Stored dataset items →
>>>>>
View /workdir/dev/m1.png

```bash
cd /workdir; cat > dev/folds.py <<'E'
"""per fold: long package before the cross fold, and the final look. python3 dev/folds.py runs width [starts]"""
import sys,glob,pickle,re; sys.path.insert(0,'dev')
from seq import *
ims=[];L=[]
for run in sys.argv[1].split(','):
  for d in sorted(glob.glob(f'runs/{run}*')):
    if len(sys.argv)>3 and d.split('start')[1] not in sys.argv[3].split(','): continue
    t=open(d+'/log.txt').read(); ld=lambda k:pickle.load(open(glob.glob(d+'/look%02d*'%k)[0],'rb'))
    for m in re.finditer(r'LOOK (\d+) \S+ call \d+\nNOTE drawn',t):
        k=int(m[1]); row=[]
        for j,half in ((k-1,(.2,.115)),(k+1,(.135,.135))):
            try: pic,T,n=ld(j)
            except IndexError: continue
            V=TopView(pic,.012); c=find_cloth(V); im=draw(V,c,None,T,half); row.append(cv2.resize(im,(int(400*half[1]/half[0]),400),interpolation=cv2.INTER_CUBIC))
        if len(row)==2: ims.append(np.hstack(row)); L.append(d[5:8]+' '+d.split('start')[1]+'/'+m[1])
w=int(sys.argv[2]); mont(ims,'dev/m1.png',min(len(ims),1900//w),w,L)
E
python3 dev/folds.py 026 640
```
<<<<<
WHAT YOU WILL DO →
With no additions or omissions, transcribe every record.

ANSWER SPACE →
View /workdir/dev/m1.png

```bash
cd /workdir; cat > dev/folds.py <<'E'
"""per fold: long package before the cross fold, and the final look. python3 dev/folds.py runs width [starts]"""
import sys,glob,pickle,re; sys.path.insert(0,'dev')
from seq import *
ims=[];L=[]
for run in sys.argv[1].split(','):
  for d in sorted(glob.glob(f'runs/{run}*')):
    if len(sys.argv)>3 and d.split('start')[1] not in sys.argv[3].split(','): continue
    t=open(d+'/log.txt').read(); ld=lambda k:pickle.load(open(glob.glob(d+'/look%02d*'%k)[0],'rb'))
    for m in re.finditer(r'LOOK (\d+) \S+ call \d+\nNOTE drawn',t):
        k=int(m[1]); row=[]
        for j,half in ((k-1,(.2,.115)),(k+1,(.135,.135))):
            try: pic,T,n=ld(j)
            except IndexError: continue
            V=TopView(pic,.012); c=find_cloth(V); im=draw(V,c,None,T,half); row.append(cv2.resize(im,(int(400*half[1]/half[0]),400),interpolation=cv2.INTER_CUBIC))
        if len(row)==2: ims.append(np.hstack(row)); L.append(d[5:8]+' '+d.split('start')[1]+'/'+m[1])
w=int(sys.argv[2]); mont(ims,'dev/m1.png',min(len(ims),1900//w),w,L)
E
python3 dev/folds.py 026 640
```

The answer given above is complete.